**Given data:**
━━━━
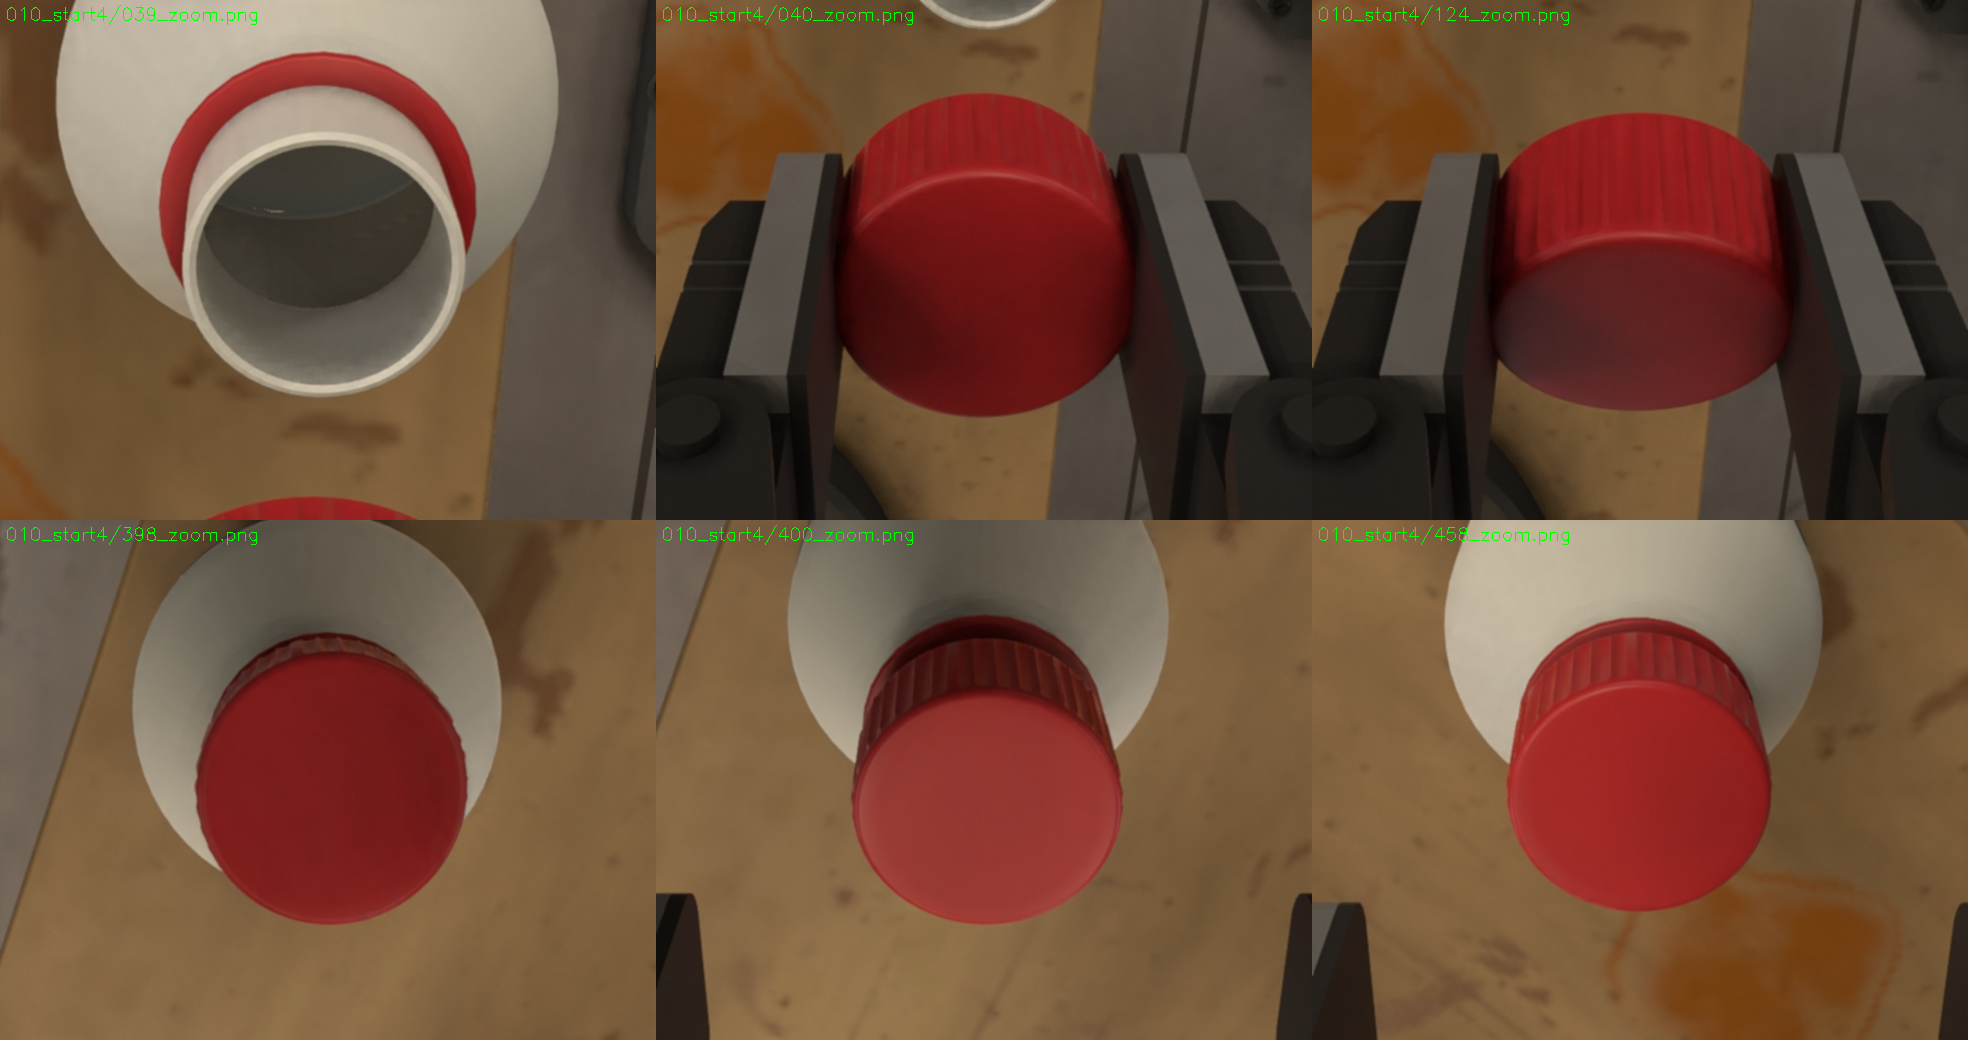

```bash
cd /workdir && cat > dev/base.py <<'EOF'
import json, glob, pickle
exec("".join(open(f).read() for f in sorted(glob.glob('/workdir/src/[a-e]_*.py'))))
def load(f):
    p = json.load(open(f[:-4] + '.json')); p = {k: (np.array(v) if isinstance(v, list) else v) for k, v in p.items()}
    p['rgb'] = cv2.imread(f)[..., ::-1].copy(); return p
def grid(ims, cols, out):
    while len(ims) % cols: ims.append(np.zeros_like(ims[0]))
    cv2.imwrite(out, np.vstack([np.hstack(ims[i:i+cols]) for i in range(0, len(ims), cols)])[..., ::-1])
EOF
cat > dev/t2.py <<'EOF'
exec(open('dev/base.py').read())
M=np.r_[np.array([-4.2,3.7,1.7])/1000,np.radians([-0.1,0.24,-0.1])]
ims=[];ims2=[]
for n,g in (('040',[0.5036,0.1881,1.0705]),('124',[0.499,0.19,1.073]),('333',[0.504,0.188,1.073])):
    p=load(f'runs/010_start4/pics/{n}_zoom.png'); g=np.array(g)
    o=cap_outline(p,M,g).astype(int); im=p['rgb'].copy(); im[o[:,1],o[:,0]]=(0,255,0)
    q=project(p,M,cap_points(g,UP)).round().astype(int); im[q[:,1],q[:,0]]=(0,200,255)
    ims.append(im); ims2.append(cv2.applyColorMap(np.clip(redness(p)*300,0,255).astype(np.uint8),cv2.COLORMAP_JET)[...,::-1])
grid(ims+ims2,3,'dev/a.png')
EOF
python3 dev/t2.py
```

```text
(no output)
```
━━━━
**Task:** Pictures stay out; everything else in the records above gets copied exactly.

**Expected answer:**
```bash
cd /workdir && cat > dev/base.py <<'EOF'
import json, glob, pickle
exec("".join(open(f).read() for f in sorted(glob.glob('/workdir/src/[a-e]_*.py'))))
def load(f):
    p = json.load(open(f[:-4] + '.json')); p = {k: (np.array(v) if isinstance(v, list) else v) for k, v in p.items()}
    p['rgb'] = cv2.imread(f)[..., ::-1].copy(); return p
def grid(ims, cols, out):
    while len(ims) % cols: ims.append(np.zeros_like(ims[0]))
    cv2.imwrite(out, np.vstack([np.hstack(ims[i:i+cols]) for i in range(0, len(ims), cols)])[..., ::-1])
EOF
cat > dev/t2.py <<'EOF'
exec(open('dev/base.py').read())
M=np.r_[np.array([-4.2,3.7,1.7])/1000,np.radians([-0.1,0.24,-0.1])]
ims=[];ims2=[]
for n,g in (('040',[0.5036,0.1881,1.0705]),('124',[0.499,0.19,1.073]),('333',[0.504,0.188,1.073])):
    p=load(f'runs/010_start4/pics/{n}_zoom.png'); g=np.array(g)
    o=cap_outline(p,M,g).astype(int); im=p['rgb'].copy(); im[o[:,1],o[:,0]]=(0,255,0)
    q=project(p,M,cap_points(g,UP)).round().astype(int); im[q[:,1],q[:,0]]=(0,200,255)
    ims.append(im); ims2.append(cv2.applyColorMap(np.clip(redness(p)*300,0,255).astype(np.uint8),cv2.COLORMAP_JET)[...,::-1])
grid(ims+ims2,3,'dev/a.png')
EOF
python3 dev/t2.py
```

```text
(no output)
```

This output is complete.